Poucas bandas pop foram tão singulares como o Morphine. O trio, formado em Boston, em 1991, trazia o líder Mark Sandman, que compunha, produzia, cantava e tocava baixo -geralmente com apenas duas cordas e com o uso de "bottleneck"-, Dana Colley, que tocava saxofones tenor e barítono -às vezes simultaneamente- e o baterista Billy Conway.
O grupo -cuja música, sofisticada demais para ser chamada de rock, direta demais para ser chamada de jazz, foi rotulada como "low rock" por seus próprios integrantes- chegou ao fim em julho do ano passado, quando Sandman morreu em consequência de um ataque cardíaco durante um show na Itália, aos 46 anos.

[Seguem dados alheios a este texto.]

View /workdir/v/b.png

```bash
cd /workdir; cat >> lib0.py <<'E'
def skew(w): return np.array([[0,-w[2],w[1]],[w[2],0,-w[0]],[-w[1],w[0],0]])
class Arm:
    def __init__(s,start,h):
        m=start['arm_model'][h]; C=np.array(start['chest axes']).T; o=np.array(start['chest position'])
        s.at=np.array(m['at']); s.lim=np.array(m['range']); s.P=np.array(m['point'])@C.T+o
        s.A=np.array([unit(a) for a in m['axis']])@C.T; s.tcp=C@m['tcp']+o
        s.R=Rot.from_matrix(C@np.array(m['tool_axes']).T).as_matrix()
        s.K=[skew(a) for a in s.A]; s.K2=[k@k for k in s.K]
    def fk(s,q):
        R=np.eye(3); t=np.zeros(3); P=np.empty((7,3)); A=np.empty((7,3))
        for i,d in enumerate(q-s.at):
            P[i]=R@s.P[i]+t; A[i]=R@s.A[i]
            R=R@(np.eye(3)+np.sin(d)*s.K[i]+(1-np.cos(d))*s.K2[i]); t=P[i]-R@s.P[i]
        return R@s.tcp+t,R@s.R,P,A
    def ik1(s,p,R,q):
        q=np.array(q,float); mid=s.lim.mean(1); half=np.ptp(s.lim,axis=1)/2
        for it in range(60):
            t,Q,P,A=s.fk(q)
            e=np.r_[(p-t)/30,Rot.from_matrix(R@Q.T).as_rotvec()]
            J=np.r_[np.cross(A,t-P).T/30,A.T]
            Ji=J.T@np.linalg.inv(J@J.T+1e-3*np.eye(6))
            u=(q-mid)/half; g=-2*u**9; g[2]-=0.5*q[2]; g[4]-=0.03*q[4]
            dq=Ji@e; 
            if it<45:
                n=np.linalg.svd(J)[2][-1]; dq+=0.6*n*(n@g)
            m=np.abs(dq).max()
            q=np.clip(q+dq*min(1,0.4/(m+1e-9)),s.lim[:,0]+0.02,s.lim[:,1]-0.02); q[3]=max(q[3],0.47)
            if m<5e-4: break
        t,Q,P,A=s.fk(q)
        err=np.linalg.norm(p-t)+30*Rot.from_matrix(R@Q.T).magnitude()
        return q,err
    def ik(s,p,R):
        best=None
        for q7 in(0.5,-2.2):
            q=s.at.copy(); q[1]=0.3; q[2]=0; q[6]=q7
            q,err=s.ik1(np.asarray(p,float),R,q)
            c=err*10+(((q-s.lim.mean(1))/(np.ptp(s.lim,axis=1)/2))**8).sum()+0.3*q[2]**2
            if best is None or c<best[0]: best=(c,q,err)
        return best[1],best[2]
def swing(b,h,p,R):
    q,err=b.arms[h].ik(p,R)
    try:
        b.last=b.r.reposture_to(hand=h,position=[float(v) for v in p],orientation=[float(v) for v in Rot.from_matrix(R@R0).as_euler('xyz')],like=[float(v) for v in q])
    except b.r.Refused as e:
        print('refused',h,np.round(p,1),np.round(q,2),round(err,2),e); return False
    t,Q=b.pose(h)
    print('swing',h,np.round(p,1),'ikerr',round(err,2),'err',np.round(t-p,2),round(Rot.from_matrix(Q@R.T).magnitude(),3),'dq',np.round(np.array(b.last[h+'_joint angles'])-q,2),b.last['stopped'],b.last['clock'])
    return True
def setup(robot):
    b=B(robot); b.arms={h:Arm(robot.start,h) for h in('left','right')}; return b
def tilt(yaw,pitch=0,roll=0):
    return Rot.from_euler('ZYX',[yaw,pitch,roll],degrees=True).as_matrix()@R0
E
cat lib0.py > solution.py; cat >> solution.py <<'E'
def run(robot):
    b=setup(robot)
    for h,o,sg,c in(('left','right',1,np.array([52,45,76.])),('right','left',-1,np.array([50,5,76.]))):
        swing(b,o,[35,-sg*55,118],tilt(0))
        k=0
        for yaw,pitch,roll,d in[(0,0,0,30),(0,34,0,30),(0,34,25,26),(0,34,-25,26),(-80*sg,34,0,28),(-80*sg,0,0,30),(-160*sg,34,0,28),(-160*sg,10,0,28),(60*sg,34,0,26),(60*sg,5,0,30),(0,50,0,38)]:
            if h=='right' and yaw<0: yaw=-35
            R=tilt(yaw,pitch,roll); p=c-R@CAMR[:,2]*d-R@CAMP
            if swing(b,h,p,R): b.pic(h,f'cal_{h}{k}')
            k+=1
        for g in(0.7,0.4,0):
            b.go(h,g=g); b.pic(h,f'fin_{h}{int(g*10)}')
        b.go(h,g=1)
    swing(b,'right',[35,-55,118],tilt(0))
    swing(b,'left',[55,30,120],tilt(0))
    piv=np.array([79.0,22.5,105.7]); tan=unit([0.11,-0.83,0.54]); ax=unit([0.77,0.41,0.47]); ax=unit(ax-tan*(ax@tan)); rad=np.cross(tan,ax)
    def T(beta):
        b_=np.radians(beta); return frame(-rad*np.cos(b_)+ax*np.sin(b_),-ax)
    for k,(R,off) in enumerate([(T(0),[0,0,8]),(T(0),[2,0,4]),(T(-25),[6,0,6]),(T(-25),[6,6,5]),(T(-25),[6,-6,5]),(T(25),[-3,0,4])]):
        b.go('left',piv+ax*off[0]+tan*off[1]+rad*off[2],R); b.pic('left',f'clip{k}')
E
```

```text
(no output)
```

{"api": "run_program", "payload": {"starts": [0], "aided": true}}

A banda havia iniciado uma pequena turnê pela Europa após finalizar as gravações de "The Night", seu quinto álbum, lançado há dois meses nos EUA. O disco, que levou dois anos para ser produzido, deverá sair no Brasil pela Trama, que planeja lançar os álbuns anteriores do Morphine.
Os remanescentes do grupo, após organizarem uma fundação com o nome de Sandman para estimular a educação musical para crianças, formaram uma nova banda para tocar as músicas de "The Night". A Orchestra Morphine possui, além de Colley e Conway, mais sete (!) integrantes. O novo conjunto já se apresentou nos EUA e deverá fazer shows na Europa no meio deste ano.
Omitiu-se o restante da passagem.